Check your state's tax office or use the /products/childcare-tax-credit-calculator tool to see if your state offers additional benefits.
Coordination With Other Credits
The child and dependent care credit is separate from:
- Child Tax Credit ($2,000 per child): Used for general support, not care expenses.
- Earned Income Tax Credit (EITC): Partially refundable, provides larger benefits to lower-income families.
You can claim both the dependent care credit and the Child Tax Credit for the same child (the credit applies to care expenses; the CTC applies to the child's support). You cannot double-count the same expense for both credits.
When Not to Claim the Credit
If your care provider is your spouse or dependent: You cannot claim credit for care provided by a family member you can claim as a dependent.
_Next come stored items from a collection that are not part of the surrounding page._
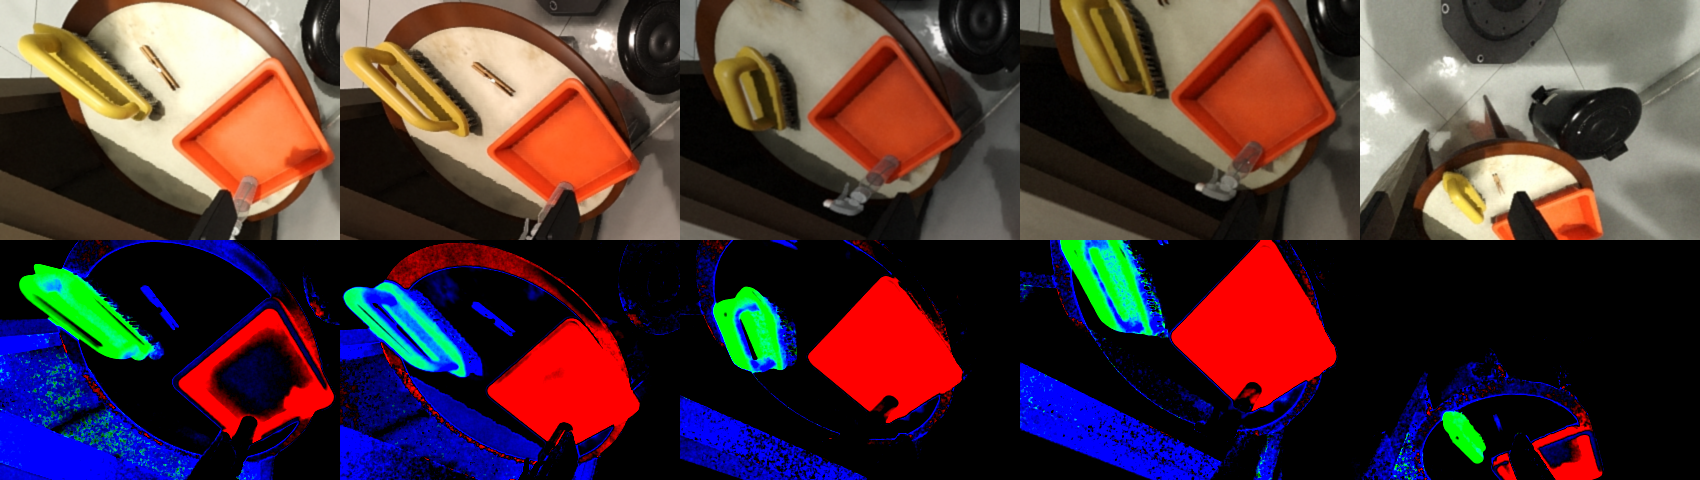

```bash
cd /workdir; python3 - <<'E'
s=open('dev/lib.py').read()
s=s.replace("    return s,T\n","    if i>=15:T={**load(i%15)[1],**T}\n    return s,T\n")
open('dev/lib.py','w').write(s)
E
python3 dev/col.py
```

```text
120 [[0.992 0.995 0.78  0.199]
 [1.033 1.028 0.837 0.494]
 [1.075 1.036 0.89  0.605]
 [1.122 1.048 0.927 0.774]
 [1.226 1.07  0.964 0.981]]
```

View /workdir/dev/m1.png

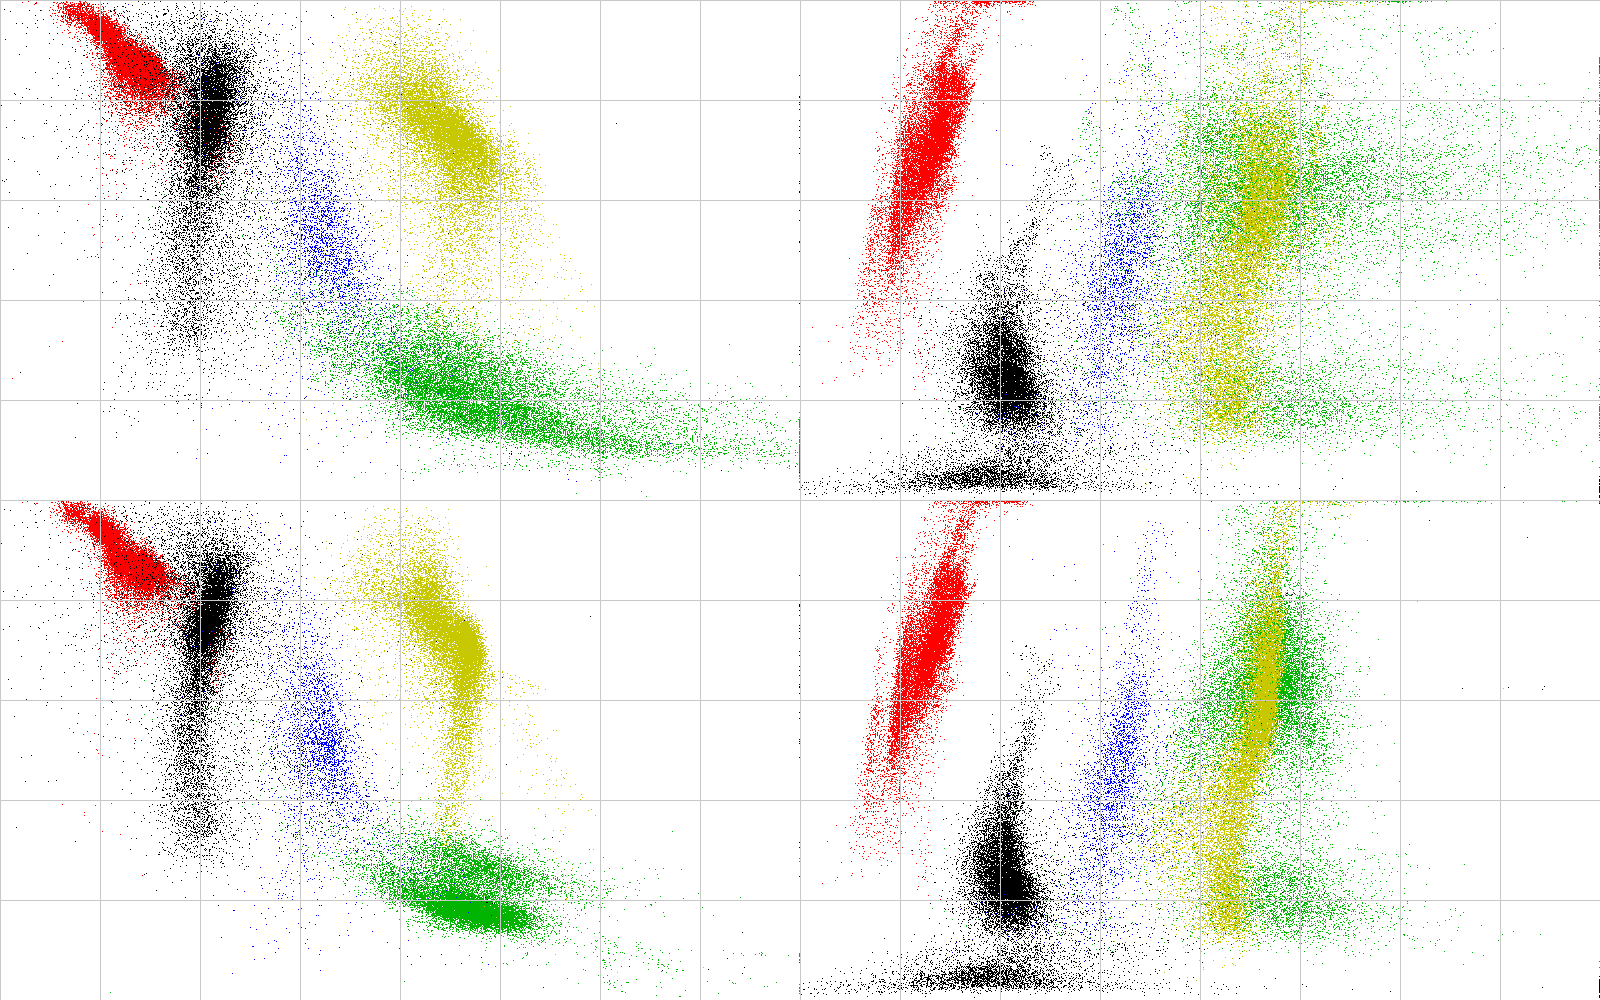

If the dependent is over 12 at year-end: The age threshold is age 13 (turning 13 during the year disqualifies them).
If you don't work or seek work: Both you and your spouse (if married filing jointly) must work or actively seek work for eligible expenses. If you're retired or not working, the credit doesn't apply.
If you're married filing separately: You cannot claim the credit if you're married filing separately.
Sources
- Internal Revenue Service. "Child and Dependent Care Expenses (Form 2441)." IRS.gov.
- Internal Revenue Service. Publication 503: Child and Dependent Care Expenses.
- Internal Revenue Service. "Household Employment Taxes (Schedule H)." IRS.gov.
- IRS Publication 926: Household Employer's Tax Guide.
- U.S. Treasury. "2026 Tax Credits and Eligibility." Treasury.gov.